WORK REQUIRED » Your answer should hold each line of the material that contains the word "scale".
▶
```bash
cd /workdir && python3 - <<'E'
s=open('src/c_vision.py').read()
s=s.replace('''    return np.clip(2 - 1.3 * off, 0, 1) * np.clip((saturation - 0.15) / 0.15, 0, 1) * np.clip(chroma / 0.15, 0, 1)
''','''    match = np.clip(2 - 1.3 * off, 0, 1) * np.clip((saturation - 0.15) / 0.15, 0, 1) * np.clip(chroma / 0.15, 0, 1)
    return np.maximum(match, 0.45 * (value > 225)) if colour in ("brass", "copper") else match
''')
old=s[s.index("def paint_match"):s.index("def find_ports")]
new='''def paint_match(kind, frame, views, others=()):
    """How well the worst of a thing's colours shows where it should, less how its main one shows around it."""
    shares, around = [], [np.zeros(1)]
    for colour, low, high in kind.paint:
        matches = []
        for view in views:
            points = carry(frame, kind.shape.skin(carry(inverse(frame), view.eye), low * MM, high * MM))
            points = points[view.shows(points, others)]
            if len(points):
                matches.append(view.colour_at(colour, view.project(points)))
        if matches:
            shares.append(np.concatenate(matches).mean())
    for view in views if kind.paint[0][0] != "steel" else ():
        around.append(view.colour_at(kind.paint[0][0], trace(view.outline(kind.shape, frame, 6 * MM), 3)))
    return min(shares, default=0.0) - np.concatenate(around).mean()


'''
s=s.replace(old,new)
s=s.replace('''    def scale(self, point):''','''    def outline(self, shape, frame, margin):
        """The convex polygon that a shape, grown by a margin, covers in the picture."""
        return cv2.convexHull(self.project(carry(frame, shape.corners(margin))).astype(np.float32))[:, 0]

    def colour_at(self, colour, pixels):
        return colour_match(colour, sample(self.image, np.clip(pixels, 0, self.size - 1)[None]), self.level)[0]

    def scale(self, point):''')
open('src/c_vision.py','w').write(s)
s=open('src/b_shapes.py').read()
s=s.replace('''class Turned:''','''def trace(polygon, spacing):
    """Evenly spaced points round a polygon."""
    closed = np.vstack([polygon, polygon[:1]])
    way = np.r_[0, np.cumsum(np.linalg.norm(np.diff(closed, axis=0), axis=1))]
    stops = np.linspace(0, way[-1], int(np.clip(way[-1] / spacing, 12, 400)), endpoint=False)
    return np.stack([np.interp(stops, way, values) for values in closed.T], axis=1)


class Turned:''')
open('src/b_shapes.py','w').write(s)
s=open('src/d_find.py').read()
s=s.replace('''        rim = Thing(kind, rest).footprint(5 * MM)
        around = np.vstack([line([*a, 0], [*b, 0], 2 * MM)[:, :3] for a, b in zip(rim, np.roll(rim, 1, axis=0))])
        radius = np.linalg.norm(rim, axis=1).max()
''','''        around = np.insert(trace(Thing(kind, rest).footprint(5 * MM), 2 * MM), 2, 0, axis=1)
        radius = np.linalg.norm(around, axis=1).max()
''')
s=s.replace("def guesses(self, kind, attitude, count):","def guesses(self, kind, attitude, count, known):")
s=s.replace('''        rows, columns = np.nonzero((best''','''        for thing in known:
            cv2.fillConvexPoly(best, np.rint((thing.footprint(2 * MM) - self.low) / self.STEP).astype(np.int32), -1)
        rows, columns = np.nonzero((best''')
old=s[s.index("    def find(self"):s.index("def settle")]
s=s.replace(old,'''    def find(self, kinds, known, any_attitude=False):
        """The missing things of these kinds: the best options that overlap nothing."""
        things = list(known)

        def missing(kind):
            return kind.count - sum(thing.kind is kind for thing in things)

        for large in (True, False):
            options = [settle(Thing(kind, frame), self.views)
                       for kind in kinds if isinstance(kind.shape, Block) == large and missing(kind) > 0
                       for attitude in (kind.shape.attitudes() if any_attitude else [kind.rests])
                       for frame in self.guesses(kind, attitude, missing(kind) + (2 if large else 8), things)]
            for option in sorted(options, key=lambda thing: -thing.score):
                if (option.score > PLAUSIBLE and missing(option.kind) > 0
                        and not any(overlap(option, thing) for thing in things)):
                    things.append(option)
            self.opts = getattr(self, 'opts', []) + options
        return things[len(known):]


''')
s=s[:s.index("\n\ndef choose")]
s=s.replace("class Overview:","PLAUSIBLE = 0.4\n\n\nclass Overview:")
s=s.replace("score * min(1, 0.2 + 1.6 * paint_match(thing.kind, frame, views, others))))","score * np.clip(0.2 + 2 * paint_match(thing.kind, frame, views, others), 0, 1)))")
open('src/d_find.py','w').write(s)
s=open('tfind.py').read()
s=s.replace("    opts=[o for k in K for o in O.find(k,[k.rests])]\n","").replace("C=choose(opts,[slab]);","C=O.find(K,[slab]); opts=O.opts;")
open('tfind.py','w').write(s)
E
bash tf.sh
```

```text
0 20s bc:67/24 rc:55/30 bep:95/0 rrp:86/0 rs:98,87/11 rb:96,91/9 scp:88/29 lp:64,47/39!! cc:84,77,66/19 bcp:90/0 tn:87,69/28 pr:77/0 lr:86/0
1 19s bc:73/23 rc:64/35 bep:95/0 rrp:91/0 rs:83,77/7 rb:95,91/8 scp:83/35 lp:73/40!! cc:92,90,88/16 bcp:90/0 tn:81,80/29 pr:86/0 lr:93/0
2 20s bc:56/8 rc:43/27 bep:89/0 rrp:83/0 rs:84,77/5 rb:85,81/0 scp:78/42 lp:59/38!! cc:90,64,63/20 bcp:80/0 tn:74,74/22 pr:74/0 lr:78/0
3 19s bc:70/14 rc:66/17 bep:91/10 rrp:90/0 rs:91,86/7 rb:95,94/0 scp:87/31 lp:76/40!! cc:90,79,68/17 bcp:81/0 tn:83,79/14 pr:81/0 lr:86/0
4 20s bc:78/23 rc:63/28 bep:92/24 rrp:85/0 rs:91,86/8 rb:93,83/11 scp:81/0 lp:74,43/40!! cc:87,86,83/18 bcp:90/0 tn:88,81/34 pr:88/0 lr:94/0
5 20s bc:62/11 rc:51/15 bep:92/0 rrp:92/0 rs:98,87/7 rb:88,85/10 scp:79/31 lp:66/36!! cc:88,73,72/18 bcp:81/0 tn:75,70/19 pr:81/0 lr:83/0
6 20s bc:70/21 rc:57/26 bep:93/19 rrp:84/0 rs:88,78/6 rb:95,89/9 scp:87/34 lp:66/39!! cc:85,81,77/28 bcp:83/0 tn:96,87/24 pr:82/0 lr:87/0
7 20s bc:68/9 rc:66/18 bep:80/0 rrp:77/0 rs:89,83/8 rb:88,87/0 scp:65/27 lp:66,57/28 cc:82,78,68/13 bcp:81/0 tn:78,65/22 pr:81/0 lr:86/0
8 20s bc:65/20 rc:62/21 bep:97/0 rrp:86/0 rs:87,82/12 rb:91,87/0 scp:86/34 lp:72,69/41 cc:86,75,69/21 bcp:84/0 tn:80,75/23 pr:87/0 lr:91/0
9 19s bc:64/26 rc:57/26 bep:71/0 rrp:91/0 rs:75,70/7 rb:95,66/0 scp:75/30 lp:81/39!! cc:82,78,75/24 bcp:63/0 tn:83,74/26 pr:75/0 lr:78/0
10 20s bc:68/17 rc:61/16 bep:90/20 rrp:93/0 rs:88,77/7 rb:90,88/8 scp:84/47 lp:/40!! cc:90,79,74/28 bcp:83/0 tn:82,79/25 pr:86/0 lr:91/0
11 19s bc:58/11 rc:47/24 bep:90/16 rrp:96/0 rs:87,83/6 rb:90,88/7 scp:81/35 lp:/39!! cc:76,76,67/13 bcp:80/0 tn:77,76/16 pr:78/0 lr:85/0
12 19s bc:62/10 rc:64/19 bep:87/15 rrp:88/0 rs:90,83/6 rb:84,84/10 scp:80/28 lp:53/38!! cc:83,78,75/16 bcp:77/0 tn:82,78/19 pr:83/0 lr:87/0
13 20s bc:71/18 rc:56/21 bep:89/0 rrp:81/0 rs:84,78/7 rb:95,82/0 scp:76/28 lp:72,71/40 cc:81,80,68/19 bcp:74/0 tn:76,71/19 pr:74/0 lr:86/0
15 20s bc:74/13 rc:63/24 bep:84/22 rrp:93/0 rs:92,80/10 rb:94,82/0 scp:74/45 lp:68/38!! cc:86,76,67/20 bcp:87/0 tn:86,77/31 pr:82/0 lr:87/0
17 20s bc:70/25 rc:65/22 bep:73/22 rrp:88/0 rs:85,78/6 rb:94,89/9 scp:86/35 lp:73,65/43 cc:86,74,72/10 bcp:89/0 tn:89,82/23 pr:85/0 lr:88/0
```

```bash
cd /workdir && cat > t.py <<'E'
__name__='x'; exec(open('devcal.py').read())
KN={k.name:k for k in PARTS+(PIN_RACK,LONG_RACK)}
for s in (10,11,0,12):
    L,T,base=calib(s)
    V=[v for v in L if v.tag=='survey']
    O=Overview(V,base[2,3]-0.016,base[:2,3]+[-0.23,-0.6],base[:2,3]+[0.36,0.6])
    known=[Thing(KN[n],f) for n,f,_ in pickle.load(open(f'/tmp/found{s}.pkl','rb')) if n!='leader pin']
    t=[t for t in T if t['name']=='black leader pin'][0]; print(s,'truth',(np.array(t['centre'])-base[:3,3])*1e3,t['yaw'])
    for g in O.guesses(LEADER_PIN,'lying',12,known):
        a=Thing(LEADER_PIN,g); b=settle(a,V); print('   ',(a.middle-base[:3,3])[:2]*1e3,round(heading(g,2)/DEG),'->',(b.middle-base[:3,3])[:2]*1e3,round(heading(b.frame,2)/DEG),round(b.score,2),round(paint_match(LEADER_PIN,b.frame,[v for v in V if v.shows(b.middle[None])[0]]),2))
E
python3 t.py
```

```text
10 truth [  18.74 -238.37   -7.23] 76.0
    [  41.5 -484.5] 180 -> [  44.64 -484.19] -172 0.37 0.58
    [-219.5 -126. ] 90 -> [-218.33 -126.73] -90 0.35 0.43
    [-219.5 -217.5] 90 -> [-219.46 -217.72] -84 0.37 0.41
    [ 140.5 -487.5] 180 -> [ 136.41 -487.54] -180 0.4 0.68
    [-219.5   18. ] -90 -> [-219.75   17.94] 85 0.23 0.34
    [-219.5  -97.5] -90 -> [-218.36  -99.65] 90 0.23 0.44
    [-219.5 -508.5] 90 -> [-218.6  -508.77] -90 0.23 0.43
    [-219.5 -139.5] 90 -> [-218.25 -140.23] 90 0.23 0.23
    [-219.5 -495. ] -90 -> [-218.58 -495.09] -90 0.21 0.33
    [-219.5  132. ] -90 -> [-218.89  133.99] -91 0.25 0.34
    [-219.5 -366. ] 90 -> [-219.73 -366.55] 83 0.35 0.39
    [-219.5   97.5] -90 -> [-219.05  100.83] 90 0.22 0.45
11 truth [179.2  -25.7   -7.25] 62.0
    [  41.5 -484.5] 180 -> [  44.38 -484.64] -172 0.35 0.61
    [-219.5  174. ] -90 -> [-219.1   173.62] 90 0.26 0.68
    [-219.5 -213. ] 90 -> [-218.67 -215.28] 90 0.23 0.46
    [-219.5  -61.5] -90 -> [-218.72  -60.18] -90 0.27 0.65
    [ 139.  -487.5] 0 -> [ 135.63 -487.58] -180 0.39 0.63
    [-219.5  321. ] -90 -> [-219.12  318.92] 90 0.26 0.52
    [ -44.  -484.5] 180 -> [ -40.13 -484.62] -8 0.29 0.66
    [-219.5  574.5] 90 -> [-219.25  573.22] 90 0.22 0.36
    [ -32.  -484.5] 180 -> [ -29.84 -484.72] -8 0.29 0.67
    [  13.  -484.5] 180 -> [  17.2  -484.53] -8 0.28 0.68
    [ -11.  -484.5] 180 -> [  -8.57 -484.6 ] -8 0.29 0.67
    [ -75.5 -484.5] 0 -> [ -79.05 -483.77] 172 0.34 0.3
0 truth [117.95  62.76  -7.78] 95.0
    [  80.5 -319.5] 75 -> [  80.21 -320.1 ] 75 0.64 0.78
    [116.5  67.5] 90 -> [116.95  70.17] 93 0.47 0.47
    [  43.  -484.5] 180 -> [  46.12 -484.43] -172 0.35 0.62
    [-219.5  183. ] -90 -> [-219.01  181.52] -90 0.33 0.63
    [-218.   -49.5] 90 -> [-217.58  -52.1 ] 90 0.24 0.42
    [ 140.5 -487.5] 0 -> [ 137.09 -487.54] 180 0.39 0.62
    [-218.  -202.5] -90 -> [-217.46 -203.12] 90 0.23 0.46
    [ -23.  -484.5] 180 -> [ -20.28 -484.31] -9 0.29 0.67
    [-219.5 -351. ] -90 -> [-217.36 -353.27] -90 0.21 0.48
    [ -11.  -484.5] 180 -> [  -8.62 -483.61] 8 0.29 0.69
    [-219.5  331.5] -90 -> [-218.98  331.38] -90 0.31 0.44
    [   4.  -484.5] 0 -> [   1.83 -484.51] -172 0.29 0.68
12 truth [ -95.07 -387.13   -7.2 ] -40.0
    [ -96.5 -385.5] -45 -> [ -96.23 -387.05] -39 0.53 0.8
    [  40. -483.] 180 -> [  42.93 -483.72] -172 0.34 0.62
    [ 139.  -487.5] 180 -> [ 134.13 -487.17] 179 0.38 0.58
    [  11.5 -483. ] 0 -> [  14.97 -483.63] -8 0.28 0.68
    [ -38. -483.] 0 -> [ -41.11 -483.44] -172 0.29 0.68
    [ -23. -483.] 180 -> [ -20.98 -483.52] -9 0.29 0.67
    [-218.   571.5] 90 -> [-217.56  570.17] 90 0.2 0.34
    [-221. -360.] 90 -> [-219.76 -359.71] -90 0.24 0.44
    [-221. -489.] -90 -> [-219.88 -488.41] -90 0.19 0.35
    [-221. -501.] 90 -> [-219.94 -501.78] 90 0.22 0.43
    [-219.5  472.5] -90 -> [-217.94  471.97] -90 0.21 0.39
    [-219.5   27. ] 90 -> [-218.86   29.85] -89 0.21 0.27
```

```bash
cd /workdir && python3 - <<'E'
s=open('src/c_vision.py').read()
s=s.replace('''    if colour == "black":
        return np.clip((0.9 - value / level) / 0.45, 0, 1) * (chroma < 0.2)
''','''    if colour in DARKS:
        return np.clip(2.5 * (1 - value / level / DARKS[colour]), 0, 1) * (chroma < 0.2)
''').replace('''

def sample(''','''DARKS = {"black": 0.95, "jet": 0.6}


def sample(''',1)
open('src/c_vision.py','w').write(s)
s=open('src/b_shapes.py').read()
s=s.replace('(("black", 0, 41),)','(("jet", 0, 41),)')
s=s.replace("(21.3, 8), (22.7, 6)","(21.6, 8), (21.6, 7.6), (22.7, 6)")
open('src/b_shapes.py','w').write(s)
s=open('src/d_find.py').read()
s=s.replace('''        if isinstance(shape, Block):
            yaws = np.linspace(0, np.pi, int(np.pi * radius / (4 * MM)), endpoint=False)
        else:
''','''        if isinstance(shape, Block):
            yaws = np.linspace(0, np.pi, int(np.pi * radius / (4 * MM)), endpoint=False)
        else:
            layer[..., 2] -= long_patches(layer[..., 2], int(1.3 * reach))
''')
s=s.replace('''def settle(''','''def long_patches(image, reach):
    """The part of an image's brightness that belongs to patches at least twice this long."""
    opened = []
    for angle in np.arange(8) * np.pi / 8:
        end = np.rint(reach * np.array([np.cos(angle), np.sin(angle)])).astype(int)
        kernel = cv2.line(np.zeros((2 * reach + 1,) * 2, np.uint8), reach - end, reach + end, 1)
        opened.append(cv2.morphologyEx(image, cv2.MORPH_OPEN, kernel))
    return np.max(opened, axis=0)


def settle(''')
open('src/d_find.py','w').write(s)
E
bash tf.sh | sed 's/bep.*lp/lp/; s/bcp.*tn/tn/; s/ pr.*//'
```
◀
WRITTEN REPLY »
s=s.replace('''    def scale(self, point):''','''    def outline(self, shape, frame, margin):
    def scale(self, point):''')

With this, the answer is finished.